ゆっくり、スッと離れたものだから戦闘開始なのかそうじゃないのか分からずにいると、いきなり腹蹴られ、風の魔法で吹き飛ばされる。
「チッ!なんて卑怯な!」
「卑怯でも勝てればそれでいいんですよ!」
体勢を立て直してすぐの私にかずちゃんの刀が振り下ろされる。
あの威力は…受けられない!
即座にそう判断して避けると反撃の蹴りを放つが避けられた。
そして…
「四ノ太刀『雷角』」
強い魔力を纏い雷を帯びた刀が迫って来る。
私はすぐに回避の体勢を取るが…突然刀の軌道が変わる。
そして、最初振られていた方向とは反対方向から刀が飛んできて、私の体を捉えた。
「うぐっ…!」
「まだまだ終わりませんよ。二ノ太刀『双竜』」
「くっ…!」
続けざまに2連撃。
どちらも躱せず、《鋼の体》の防御でいくらか威力を落として受けた。
ただ、かなり深くまで切られてしまい、危ない状態。
このままだと不味い。
私はダメージ覚悟で前に出ると、思いっきりかずちゃんを膝で蹴り、そのまま吹き飛ばす。
「かっ――!?」
「肋骨が折れたかな…どうする?攻めてくる?」
いい一撃が入った。
吹き飛ばされ
木に叩きつけられたかずちゃんを見て挑発的にそう言うと、かずちゃんはふらふらと立ち上がって、刀を構えたまま動かない。
…回復待ちか。
かずちゃんは回復魔法も使えるから、長期戦で不利なのは私。
こっちから攻めないと不味いか…
不慣れな攻撃を仕方なくすることになり、嫌々距離を詰めて殴りかかろうとした瞬間、また私の勘が警鐘を鳴らし、急いで距離を取る。

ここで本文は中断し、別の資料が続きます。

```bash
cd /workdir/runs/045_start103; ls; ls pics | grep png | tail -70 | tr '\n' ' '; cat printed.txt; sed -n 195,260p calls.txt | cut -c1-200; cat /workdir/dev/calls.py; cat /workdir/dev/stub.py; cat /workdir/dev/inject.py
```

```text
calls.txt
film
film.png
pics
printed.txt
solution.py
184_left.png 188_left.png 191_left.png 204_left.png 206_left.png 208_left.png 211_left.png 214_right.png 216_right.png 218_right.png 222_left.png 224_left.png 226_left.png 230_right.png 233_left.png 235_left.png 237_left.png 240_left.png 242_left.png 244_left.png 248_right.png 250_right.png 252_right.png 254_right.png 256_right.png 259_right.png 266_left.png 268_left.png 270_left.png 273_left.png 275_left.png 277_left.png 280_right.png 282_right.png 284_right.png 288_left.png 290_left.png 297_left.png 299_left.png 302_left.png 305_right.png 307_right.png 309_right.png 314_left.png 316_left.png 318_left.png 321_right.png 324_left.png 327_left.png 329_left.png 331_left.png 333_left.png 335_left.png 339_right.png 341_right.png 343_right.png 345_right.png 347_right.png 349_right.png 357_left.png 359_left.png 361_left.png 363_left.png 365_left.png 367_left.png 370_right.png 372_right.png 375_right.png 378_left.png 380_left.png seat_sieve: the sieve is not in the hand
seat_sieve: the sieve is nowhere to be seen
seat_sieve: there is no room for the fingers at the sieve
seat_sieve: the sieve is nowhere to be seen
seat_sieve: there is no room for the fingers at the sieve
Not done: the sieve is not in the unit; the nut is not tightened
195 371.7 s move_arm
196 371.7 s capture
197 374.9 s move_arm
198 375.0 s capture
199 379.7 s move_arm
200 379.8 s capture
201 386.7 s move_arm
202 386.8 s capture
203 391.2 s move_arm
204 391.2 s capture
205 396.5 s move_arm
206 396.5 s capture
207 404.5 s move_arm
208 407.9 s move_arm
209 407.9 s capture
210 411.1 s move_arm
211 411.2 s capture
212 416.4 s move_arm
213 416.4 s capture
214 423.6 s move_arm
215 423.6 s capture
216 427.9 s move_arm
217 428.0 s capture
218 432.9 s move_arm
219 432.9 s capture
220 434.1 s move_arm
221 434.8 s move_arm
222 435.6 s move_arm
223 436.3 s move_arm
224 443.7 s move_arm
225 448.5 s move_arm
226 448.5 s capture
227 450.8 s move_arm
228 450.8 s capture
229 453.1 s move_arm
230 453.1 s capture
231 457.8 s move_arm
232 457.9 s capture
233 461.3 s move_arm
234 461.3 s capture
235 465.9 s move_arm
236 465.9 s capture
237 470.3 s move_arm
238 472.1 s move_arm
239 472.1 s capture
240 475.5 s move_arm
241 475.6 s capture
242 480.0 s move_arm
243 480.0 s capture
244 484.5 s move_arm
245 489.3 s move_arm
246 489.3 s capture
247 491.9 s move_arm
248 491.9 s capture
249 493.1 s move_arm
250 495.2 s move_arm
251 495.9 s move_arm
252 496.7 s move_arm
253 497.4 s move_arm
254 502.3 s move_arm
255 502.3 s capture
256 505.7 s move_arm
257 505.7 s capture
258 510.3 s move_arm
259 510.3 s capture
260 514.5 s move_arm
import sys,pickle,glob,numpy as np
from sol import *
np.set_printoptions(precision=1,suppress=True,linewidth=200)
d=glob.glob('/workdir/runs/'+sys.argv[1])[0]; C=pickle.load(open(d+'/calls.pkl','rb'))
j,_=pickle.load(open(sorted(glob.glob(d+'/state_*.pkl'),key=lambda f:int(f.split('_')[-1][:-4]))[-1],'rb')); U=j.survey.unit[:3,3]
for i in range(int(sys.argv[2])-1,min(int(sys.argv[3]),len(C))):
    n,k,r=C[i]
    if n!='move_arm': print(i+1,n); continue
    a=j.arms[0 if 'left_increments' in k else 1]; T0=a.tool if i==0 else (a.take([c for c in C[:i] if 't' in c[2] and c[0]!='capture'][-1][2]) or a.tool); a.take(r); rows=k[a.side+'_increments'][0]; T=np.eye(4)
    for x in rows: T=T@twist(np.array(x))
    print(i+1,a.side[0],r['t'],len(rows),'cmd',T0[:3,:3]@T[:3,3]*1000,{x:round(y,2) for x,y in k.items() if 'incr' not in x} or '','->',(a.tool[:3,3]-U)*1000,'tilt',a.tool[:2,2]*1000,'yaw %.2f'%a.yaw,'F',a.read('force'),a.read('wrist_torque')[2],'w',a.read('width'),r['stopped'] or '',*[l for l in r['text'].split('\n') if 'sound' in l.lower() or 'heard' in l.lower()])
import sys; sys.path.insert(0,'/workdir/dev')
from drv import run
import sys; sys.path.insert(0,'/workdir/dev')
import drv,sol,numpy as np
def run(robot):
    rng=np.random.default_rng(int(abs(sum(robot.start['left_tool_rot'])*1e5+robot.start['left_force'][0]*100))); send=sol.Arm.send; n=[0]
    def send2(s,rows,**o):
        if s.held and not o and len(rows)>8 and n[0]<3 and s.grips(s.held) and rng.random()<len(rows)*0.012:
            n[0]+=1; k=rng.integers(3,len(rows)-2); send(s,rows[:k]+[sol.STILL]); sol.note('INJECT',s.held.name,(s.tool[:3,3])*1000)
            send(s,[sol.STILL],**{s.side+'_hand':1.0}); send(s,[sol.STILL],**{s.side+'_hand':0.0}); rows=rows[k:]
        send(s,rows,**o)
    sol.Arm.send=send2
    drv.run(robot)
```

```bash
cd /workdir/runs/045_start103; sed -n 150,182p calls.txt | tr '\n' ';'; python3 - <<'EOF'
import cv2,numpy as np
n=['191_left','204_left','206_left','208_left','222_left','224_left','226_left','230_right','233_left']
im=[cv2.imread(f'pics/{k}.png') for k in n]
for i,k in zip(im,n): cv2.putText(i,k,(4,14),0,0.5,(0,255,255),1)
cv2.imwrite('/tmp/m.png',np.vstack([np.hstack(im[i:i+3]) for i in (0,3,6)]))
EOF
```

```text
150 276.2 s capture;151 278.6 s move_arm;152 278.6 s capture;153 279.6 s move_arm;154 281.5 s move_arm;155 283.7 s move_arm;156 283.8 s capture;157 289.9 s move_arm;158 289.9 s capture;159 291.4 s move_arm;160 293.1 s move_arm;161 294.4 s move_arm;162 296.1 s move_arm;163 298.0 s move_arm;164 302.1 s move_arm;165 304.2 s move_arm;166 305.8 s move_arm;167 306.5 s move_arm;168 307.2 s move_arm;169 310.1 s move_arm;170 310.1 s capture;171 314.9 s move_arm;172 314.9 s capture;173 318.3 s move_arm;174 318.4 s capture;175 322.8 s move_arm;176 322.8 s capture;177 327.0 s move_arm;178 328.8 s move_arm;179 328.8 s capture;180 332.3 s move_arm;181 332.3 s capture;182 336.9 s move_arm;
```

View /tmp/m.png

気が付くと、頬と腕と太ももを軽く斬られていて、血が流れ出す。
「六ノ太刀『剣域』。よく見破りましたね。あのまま前に出てくれたら私の勝ちだったのに…」
「受けの剣術か…面倒な技持ってるね」
自分からは動かない代わりに、間合いに入った相手に高速の斬撃を何度も浴びせる。
恐ろしい技だ…警戒しないとね。
…でも、あれどうやって攻略しようか?
下手に近づいたら八つ裂きだし…近付かないと回復されて私が不利。
…どうしようもないね。
なんとかして少しでも気を引ければ良いんだけど……ん?
私はとある方法が頭をよぎったこの方法なら突破できるかもしれない。
受けの姿勢を取ったってことは結構効いてるはず。
なら、このまま押し切ればいい。
その方法を実行すべく、私は近くにあった木を掴むのだった。